El viento frío nos hizo llegar el olor a humo dulce desde algún lado. Todos empezamos a cabecear para descifrar de dónde venía y sonreíamos cancheros, aunque la verdad es que todavía no habíamos probado. Los profesores disimulaban porque ya estaban hartos de nosotros, del viaje, de dormir en carpa, de todo. Cuando volví a levantar la vista ya se habían ido a dormir. Los pocos que quedaban se acurrucaban entre frazadas, algunos durmiendo, otros transando. Nosotros, con el Rojo, quedamos solos, en silencio. Resignados por no saber parar de tocar en el momento justo para intentar algo con alguna de las chicas. Agarramos entre los dos otro tronco grande, lo tiramos en el fuego y nos quedamos mirándolo consumirse de a poco, como si fuera la televisión, hasta dormirnos. La noche más fría de esas noches únicas, una de las pocas chicas que se quedó a escucharnos hasta tarde era una flaca hermosa de piel blanquísima. Tenía la cara de un bebé recién nacido o de un hada. Era la única que tenía el pelo corto. Ese cuello desnudo era de Naty, que me miraba fijo haciendo chasquear los dedos como si fueran aplausos al final de La hija del fletero y yo, por primera vez, sentí que una chica me miraba dándome una señal de atracción telepática ultrasónica infinita.

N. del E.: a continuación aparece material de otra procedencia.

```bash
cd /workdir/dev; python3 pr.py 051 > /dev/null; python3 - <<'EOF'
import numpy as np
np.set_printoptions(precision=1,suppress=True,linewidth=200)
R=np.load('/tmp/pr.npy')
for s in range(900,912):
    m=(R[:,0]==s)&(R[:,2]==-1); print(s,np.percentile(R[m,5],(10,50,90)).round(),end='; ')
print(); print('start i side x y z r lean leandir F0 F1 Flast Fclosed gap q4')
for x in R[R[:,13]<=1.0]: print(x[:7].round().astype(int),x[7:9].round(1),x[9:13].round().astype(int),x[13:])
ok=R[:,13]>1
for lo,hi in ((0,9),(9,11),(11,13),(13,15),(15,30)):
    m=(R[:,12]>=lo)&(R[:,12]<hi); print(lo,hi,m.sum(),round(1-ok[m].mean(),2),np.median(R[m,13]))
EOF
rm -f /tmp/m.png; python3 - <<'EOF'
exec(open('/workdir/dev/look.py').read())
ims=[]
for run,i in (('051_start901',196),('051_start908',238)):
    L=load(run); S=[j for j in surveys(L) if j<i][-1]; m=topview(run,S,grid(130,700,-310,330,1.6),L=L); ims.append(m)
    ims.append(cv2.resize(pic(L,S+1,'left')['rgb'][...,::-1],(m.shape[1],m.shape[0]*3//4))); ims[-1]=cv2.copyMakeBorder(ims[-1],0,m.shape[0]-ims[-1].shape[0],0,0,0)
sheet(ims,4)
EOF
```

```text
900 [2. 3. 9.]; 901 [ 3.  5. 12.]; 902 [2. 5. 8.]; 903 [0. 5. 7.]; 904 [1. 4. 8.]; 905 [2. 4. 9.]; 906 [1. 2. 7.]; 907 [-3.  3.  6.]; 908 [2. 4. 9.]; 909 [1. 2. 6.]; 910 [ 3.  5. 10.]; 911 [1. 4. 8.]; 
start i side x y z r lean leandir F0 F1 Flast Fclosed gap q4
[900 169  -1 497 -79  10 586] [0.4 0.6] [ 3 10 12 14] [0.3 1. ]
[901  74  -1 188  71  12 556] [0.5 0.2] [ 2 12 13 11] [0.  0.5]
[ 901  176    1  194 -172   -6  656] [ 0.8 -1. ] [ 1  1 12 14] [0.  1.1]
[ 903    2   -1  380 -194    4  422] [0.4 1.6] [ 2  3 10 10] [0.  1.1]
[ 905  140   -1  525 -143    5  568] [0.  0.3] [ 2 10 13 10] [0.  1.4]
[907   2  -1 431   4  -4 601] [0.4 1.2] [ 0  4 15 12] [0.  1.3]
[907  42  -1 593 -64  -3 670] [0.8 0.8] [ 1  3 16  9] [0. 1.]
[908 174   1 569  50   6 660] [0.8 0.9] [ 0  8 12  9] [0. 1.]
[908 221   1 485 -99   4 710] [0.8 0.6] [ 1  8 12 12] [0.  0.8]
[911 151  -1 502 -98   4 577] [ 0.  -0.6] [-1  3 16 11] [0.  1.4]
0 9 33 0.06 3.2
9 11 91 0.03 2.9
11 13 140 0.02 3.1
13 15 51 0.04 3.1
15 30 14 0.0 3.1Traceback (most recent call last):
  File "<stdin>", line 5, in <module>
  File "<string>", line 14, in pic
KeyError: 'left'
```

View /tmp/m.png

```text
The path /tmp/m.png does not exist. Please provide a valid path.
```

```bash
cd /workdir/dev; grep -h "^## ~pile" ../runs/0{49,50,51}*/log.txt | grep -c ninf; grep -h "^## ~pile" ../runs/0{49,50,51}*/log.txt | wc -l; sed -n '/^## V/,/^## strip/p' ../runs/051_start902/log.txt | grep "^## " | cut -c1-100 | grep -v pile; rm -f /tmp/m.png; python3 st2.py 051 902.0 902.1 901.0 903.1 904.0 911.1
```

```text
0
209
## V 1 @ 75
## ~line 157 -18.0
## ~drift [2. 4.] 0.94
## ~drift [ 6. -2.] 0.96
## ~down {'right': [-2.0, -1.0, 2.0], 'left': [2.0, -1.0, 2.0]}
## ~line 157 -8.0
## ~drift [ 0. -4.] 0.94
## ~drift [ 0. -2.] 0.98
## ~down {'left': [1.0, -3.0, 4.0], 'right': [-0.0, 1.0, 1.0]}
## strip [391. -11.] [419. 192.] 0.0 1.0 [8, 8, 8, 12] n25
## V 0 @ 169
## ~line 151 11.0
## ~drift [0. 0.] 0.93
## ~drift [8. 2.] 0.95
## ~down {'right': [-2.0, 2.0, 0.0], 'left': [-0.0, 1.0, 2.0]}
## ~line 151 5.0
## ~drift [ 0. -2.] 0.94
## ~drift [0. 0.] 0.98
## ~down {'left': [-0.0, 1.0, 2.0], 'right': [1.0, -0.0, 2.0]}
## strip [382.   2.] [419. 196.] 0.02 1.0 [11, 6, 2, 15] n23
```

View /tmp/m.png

Esa noche no llegué a Libre de Nino Bravo, que se había vuelto nuestro número de cierre porque significaba que el Rojo no tenía más canciones en la cabeza. Había tomado licor de dulce de leche para animarme y, cuando me sentí lo suficientemente borracho, le dije al Rojo que me dolían los dedos. Agarré la petaca de Cusenier que tenía escondida, y con mi frazada, me senté al lado de Naty. El Rojo me miró con cara de sos un traidor, pero hice como si no existiera. Tomé un trago de licor y le ofrecí a Naty abriendo además mi frazada. Era como si el frío del lago saliera de abajo de la tierra y nos abrazamos. Tomábamos para calentar el cuerpo y yo juntaba más valor. Con las mejillas pegadas, acerqué mi boca lo más cerca que pude a la suya. Sin que llegara a besarla, murmuró que nunca había besado nadie. Yo tampoco, pero no dije nada.